AF3485 caused a concentration-dependent inhibition of PGE2 generation by human recombinant mPGES-1(IC50:2.55μM), while it caused only a non significant reduction of the mouse recombinant enzyme even at 100μM. In LPS-stimulated human monocytes, AF3485 inhibited PGE2 biosynthesis with an IC50 of 3.4μM. At 1μM, inhibition of PGE2 was associated with enhanced TXB2(by 72%,P<0.05). However, at higher concentrations, AF3485 caused a concentration-dependent inhibition of TXB2. At 100μM, the compound reduced COX-2 levels by 86%. In LPS-stimulated whole blood, AF3485 inhibited PGE2 biosynthesis, in a concentration-dependent fashion. At 100μM of AF3485, both PGE2 and TXB2 were reduced(66.1 and 40.6%,respectively). These results suggest that AF3485 is an inhibitor of mPGES-1 but at higher concentrations, it may affect also monocyte COX-2 expression. To verify the possible role of PPARγ activation in COX-2 down-regulation by AF3485, we compared the effects of an agonist and an antagonist of PPARγ [15-deoxy-Δ12,14-PGJ2 (PGJ2) and GW9662]. Similarly to AF3485, PGJ2(20μM) reduced COX-2 levels and PGE2 generation in LPS-stimulated monocytes. However, GW9662 did not reverse down-regulation of COX-2 caused by PGJ2 or AF3485, suggesting a PPARγ independent mechanism in this phenomenon. We studied the impact of AF3485 on HUVEC COX-2 expression. At 100μM, it caused a significant(P<0.05) induction of COX-2 protein(by 2-fold) associated with enhanced PGI2 generation(by 40%). These effects were reversed by GW9662 in a concentration-dependent fashion.

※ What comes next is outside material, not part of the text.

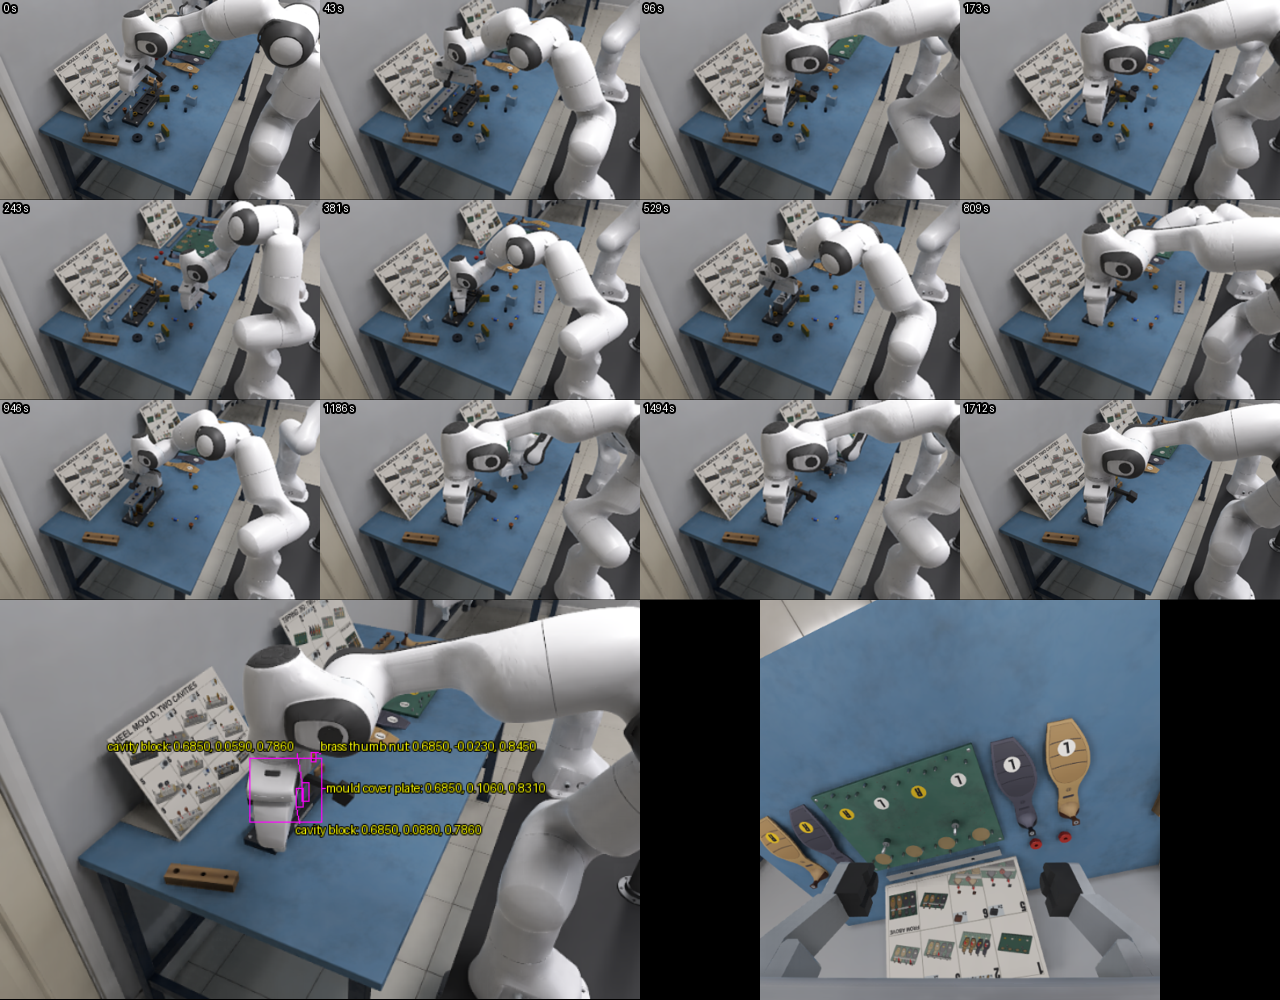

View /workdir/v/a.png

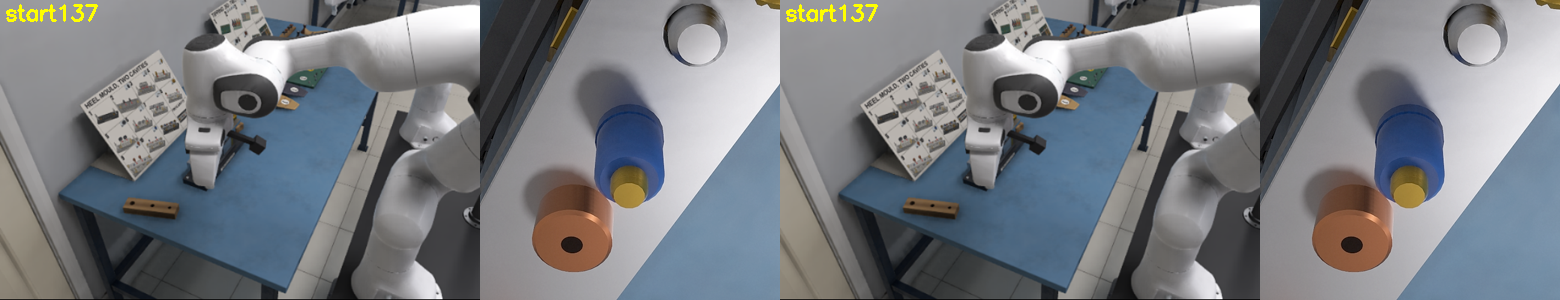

In order to dissect the modulation of COX-2-dependent prostanoids by AF3485 from its inhibitory effect on mPGES-1, we studied the impact of AF3485 administration to rats on the biosynthesis of prostanoids in vivo. In CFA-treated rats, AF3485, at 100mg/kg but not at 30mg/kg, significantly reduced PGE-M(P<0.01) and TX-M(P<0.05) by 40%. Comparable results were obtained with the COX-2 inhibitor celecoxib. In contrast, AF3485, at 100mg/kg, induced a significant(P<0.05) increase of urinary levels of PGI-M by 50%, while a significant reduction(P<0.01) by 70% was caused by celecoxib. PGD-M levels were not affected both by AF3485 and celecoxib, consistently with a COX-1 origin of the PGD2 metabolite.
In conclusion, AF3485 is a selective inhibitor of human mPGES-1 but at higher concentrations influences COX-2 expression. In LPS-stimulated human monocytes, it down-regulates COX-2-dependent prostanoids by a PPARγ independent mechanism while in endothelial cells it up-regulates COX-2-dependent PGI2 by a PPARγ dependent mechanism. These off-target effects were detected also in vivo in a rat model of arthritis. In fact, despite AF3485 did not affect murine mPGES-1 activity, it reduced the generation of inflammatory PGE2 associated with enhanced endothelial derived generation of vasoprotective PGI2.